Clark was also interested in other forms of engineering. His earliest patent (28 Jan. 1854) had been one for 'conveying letters or parcels between places by the pressure of air and vacuum.' A similar patent was taken out on 11 June 1857, and subsequently he constructed the 4 ft. 6 in. pneumatic tube between the General Post Office and Euston station. In 1874 he entered into partnership with John Standfield as an hydraulic and canal engineer; the works of the firm were at Grays, Essex, and it constructed numerous floating docks, notably those at Vladivostock, Hamburg, Havana, Stettin, and North Shields. He was also senior partner in the firm of Latimer Clark, Muirhead, & Co., formed in 1875 to manufacture electrical apparatus and machinery.

In 1870–1 Clark took a large part in founding the Society of Telegraph Engineers and Electricians (now the Institution of Electrical Engineers), and in 1874–5 he served as its fourth president.
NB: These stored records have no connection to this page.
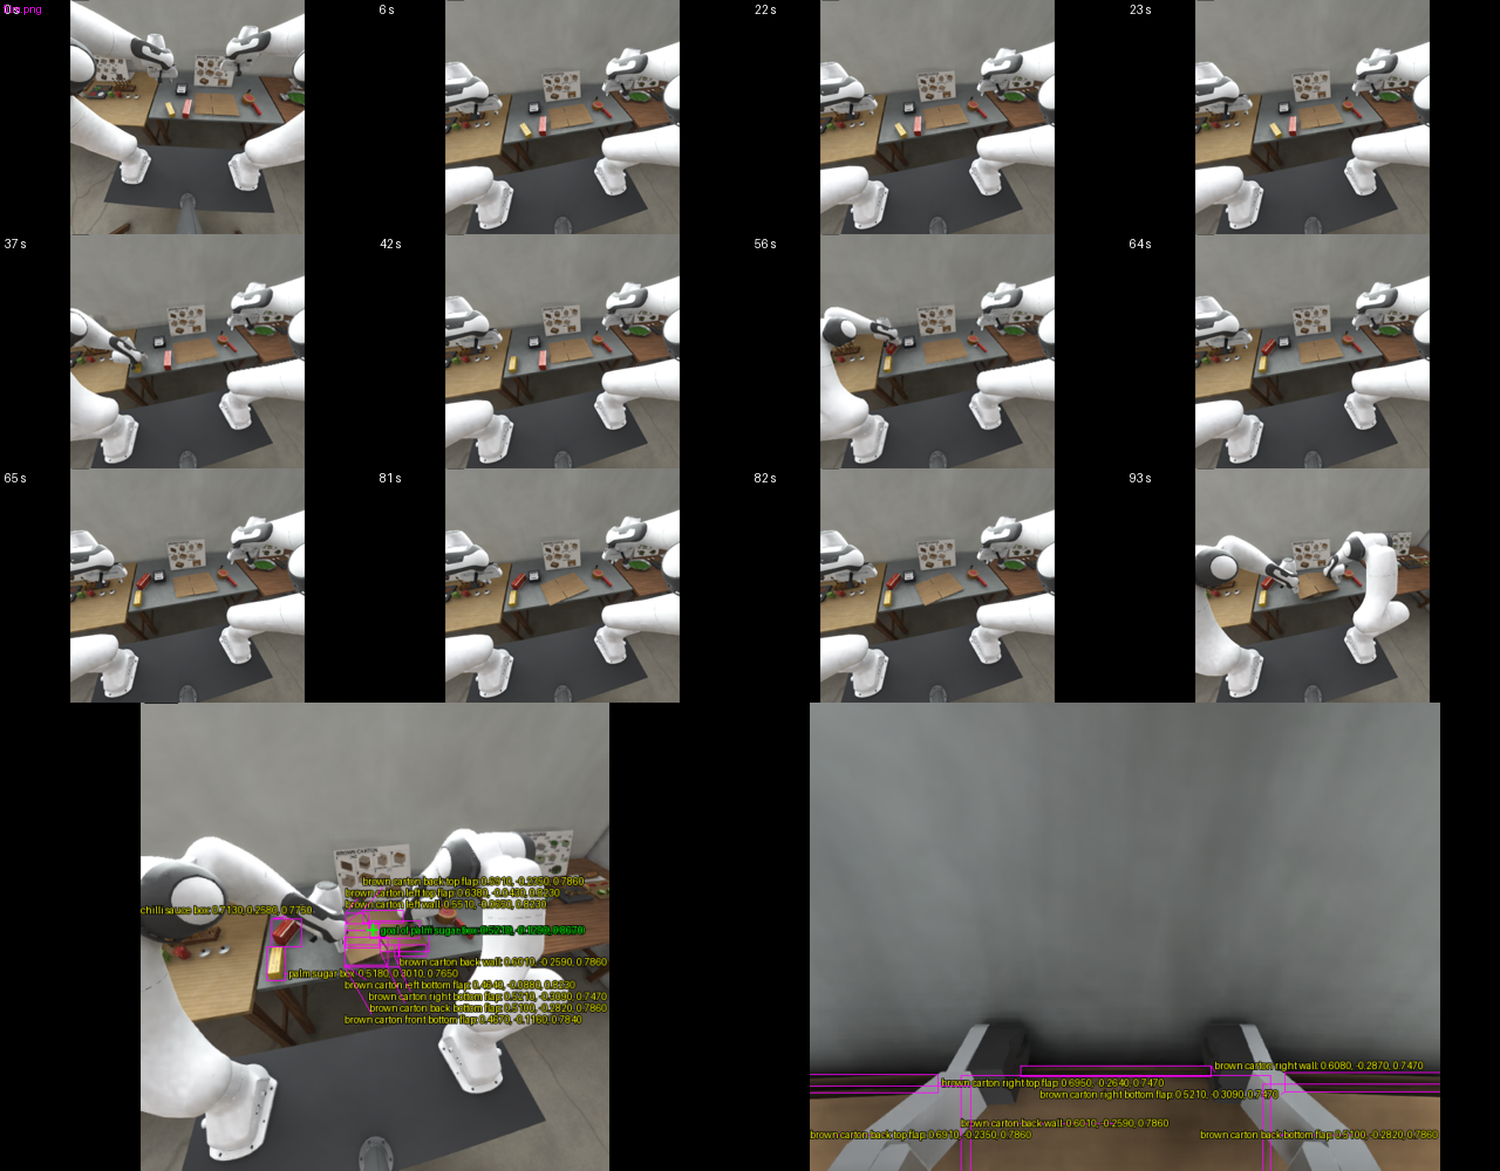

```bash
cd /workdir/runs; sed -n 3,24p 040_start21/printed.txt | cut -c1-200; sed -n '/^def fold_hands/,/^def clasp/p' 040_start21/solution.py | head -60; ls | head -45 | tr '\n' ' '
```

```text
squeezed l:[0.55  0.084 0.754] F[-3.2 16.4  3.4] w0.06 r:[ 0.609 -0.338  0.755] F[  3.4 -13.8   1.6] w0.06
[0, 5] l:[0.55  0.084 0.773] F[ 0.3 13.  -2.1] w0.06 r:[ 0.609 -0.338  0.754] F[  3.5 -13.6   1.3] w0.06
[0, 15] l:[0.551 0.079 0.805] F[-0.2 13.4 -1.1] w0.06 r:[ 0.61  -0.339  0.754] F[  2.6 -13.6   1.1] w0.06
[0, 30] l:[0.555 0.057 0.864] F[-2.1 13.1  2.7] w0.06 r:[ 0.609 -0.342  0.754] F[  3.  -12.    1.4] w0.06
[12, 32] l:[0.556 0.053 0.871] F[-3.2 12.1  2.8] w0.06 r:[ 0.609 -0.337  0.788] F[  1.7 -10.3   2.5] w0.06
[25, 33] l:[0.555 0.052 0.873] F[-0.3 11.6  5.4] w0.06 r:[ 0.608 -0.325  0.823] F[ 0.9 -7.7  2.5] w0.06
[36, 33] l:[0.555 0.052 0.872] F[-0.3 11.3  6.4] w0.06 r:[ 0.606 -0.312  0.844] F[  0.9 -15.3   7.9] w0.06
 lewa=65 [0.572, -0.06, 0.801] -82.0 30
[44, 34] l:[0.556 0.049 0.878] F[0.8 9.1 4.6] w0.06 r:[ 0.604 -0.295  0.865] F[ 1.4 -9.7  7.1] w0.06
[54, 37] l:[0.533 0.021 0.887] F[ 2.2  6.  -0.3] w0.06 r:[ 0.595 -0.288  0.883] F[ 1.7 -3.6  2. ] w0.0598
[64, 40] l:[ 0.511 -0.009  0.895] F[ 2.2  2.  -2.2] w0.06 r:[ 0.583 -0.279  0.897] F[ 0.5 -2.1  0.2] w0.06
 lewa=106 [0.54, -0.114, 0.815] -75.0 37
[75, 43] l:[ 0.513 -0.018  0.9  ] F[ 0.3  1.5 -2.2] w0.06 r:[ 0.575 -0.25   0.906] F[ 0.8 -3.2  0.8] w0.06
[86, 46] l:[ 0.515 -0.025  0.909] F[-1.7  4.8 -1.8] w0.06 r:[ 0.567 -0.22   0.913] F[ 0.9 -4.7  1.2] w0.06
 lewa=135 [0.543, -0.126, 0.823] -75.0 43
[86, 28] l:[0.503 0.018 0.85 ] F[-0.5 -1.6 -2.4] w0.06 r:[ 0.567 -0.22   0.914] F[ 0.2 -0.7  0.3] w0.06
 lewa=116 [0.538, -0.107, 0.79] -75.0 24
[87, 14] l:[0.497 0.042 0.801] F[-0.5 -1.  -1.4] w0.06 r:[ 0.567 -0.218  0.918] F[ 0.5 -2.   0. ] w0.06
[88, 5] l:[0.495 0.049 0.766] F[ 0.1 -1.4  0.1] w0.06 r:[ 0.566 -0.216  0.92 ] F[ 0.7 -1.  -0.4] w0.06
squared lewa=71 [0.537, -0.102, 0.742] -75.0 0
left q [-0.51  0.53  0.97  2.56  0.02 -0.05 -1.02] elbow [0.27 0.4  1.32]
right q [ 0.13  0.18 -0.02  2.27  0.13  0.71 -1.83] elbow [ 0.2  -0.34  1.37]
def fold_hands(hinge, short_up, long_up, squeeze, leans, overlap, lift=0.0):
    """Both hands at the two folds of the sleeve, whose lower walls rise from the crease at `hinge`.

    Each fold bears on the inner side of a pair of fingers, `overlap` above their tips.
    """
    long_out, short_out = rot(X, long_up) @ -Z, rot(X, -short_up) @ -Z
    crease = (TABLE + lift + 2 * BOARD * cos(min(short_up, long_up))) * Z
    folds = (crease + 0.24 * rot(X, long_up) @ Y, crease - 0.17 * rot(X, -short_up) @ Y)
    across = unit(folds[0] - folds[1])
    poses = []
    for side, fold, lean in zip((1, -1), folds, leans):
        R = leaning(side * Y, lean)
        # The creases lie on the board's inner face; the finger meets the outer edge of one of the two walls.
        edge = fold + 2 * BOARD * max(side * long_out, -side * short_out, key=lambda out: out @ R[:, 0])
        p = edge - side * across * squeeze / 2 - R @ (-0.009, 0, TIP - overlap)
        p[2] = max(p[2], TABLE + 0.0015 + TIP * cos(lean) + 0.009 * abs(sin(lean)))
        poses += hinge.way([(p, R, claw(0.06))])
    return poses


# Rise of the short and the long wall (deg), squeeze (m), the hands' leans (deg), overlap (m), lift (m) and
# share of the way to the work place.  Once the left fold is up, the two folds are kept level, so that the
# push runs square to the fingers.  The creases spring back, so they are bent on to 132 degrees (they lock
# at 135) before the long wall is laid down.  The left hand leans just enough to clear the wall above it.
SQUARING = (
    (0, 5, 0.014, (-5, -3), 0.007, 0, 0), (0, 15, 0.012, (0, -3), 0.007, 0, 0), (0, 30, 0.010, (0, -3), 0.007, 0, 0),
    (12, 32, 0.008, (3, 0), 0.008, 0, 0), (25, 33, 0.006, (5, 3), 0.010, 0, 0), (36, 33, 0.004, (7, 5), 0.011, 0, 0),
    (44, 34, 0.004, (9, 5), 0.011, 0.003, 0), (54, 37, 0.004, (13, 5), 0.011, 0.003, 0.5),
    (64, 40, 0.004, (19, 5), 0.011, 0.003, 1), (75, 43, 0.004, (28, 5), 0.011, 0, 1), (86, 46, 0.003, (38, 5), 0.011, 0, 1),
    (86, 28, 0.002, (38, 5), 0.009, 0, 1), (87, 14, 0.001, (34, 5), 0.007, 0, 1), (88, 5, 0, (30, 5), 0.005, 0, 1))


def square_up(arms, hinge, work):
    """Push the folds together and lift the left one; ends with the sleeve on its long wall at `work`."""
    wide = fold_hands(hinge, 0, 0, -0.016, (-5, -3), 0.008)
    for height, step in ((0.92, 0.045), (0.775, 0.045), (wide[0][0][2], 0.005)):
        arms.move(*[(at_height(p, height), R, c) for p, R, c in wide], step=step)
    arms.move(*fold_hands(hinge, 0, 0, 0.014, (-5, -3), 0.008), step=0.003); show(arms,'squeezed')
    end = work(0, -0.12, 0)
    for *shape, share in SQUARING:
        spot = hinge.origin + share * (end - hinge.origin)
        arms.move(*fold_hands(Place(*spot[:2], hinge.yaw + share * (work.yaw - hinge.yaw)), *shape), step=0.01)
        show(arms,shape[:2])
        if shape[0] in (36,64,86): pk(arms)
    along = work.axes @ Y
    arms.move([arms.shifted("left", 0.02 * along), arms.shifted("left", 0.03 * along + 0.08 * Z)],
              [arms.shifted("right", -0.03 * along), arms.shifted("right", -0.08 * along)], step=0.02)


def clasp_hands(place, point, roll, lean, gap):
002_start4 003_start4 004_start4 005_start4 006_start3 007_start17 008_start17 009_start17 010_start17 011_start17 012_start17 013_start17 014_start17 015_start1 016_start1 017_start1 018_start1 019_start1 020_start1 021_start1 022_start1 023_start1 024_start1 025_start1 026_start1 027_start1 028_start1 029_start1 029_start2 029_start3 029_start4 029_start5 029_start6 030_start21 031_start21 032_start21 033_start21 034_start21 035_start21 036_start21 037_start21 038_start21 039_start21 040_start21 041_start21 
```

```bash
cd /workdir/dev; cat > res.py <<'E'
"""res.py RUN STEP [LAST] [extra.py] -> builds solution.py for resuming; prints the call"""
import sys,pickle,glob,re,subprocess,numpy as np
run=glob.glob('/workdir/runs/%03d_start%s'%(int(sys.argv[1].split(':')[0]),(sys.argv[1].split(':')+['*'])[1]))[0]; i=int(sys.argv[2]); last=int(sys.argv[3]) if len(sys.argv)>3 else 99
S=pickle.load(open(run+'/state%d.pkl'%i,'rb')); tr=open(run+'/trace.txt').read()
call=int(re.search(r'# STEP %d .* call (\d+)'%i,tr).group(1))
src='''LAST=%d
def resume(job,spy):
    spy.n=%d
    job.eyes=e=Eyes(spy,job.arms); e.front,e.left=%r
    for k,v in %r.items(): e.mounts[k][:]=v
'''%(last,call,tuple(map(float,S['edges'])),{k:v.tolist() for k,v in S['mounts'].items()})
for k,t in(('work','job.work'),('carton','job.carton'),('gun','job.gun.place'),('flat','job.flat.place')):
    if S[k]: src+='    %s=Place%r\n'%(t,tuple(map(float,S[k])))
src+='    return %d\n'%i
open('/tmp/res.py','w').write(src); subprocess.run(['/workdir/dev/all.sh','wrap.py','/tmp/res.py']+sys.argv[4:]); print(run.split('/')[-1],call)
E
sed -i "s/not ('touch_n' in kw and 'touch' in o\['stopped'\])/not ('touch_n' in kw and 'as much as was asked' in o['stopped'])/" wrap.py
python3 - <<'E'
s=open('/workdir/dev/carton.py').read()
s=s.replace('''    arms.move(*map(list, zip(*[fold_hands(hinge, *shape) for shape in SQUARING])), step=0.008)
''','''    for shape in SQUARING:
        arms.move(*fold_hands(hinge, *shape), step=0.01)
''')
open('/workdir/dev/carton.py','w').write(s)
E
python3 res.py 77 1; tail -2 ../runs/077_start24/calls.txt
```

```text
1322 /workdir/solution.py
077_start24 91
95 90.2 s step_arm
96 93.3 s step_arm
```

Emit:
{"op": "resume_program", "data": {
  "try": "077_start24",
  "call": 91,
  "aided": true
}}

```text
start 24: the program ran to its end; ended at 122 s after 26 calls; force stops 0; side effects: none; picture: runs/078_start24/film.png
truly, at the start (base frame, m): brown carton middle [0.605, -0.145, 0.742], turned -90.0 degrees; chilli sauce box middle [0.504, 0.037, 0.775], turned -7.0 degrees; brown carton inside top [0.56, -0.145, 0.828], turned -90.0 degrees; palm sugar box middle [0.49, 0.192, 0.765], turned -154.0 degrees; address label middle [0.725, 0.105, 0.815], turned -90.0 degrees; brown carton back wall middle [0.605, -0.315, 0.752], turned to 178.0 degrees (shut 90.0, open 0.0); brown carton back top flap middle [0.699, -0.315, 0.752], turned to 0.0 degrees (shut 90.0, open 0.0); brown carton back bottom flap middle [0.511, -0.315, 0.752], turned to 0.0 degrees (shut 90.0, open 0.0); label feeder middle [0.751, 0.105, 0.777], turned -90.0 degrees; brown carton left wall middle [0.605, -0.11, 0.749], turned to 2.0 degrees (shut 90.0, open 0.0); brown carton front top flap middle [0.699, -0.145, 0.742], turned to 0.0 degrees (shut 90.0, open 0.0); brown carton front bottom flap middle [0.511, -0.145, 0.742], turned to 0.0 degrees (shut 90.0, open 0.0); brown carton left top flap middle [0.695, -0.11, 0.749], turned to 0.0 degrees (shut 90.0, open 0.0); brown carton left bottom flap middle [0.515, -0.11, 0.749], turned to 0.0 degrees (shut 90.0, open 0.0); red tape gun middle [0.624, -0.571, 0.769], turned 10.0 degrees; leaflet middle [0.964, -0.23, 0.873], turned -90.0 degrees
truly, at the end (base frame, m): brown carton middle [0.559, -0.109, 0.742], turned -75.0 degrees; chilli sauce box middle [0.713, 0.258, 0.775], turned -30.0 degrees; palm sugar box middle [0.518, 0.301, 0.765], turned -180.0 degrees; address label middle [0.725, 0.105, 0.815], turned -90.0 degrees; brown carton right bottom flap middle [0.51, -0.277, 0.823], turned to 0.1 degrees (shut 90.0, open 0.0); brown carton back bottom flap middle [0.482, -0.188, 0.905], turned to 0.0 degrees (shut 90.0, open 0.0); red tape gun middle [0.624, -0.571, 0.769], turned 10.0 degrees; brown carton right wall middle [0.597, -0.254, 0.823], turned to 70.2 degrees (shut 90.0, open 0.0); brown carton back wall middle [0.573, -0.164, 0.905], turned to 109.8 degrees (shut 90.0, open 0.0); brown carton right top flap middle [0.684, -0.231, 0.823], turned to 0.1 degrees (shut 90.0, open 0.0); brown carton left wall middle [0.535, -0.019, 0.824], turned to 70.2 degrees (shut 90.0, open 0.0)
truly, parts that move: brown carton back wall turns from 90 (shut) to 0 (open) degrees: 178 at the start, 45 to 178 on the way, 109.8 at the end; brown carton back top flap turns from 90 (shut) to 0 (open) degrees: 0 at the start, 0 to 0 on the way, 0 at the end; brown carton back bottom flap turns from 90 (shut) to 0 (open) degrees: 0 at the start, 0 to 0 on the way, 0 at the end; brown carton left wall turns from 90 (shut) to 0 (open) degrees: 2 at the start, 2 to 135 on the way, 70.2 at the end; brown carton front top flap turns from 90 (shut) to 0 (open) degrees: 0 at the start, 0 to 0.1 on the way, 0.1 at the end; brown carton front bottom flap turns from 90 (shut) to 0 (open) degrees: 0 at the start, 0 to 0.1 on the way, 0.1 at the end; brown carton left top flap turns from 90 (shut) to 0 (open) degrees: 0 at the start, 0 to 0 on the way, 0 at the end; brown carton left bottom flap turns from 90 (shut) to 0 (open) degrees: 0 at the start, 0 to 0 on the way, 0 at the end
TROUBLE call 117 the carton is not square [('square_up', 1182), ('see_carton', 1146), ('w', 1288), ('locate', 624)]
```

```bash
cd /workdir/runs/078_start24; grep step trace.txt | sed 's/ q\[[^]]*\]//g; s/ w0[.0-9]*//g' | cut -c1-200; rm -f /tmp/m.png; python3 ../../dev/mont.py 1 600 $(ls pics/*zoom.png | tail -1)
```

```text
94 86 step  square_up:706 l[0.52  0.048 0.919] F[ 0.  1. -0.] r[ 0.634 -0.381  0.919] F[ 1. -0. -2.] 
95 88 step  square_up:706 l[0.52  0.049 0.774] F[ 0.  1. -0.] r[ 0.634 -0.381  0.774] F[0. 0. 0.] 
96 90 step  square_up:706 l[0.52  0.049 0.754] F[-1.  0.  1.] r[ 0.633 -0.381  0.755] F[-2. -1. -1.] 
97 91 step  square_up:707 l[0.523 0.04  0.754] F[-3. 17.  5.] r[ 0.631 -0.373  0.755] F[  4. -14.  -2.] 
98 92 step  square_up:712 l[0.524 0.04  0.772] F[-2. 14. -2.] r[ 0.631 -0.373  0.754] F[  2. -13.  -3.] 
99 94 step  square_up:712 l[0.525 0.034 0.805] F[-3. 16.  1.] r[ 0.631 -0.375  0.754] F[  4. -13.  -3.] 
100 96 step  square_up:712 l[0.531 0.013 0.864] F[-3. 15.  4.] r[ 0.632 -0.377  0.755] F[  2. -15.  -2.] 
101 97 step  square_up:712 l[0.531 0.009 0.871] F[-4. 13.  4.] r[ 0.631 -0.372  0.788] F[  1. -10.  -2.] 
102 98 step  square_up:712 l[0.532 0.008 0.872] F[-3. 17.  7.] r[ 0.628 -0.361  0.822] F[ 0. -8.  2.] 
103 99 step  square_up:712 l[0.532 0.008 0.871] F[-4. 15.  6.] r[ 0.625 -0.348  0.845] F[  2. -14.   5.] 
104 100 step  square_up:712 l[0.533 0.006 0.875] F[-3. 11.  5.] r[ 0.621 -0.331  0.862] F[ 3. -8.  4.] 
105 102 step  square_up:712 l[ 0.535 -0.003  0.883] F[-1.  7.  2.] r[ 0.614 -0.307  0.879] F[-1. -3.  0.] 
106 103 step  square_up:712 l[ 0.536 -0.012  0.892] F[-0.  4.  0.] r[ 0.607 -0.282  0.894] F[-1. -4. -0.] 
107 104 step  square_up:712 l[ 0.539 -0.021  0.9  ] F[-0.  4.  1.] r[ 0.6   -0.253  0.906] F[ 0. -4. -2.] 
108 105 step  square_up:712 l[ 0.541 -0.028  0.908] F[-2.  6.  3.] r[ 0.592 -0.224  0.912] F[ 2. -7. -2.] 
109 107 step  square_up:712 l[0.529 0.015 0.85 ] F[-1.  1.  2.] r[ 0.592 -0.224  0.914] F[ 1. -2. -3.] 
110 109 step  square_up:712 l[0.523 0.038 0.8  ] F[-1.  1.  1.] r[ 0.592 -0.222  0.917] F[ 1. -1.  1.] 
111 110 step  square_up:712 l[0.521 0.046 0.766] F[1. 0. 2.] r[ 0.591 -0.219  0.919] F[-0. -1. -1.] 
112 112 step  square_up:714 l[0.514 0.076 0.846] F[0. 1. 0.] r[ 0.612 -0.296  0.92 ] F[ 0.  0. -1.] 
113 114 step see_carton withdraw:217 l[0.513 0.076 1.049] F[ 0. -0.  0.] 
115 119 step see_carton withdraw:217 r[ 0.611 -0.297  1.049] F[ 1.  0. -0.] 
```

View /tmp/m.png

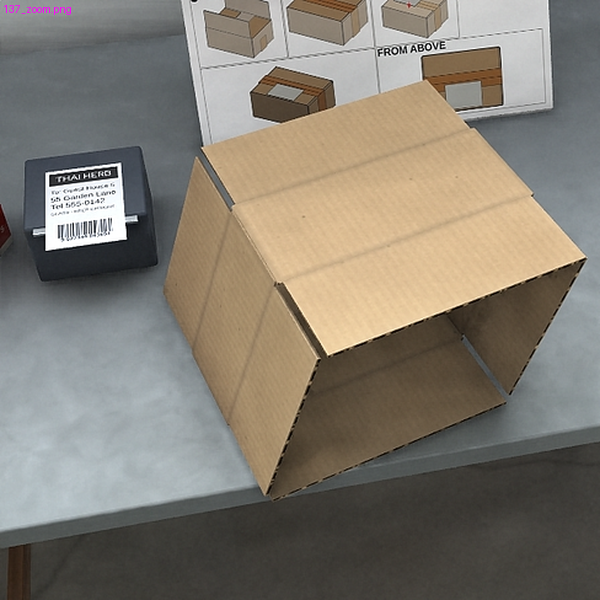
On 6 June 1889 he was elected F.R.S., and he was also fellow of the Royal Astronomical and Geographical Societies. To astronomy and photography he devoted much of his leisure; he assisted Sir George Biddell Airy [q. v. Suppl.] in 1857 to devise a method of indicating Greenwich mean time throughout the country, and in 1853 he invented a camera for taking stereoscopic pictures with a single lens (Journal of Photographic Soc. 21 May 1853).

Clark died, aged 76, on 30 Oct. 1898 at his residence, 31 The Grove, Boltons, S.W., and was buried at the Kensington parochial cemetery, near Hanwell. He was twice married and left issue. A portrait of him is reproduced in Bright's 'Life of Sir C. T. Bright' (ii. 19).

Besides numerous papers contributed to the 'Proceedings of the Institution of Civil Engineers' and to other scientific periodicals, of which a list is given in the 'Royal Society's Catalogue,' Clark was author of the following independent works: 1. 'An Elementary Treatise on Electrical Measurement,' 1868, 8vo; translated into French (Paris, 1872) and into Italian (Genoa, 1874). 2. (with Robert Sabine) 'Electrical Tables and Formulæ,' 1871, 8vo. 3. 'A Treatise on the Transit Instrument,' 1882, 8vo (reissued 1884 as 'A Manual of the Transit Instrument'). 4. (with Herbert Sadler) 'The Star Guide,' 1886, 8vo. 5. 'Dictionary of Metric and other useful Measures,' 1891, 8vo. 6. 'Memoir of Sir William Fothergill Cooke' [q. v.], 1895.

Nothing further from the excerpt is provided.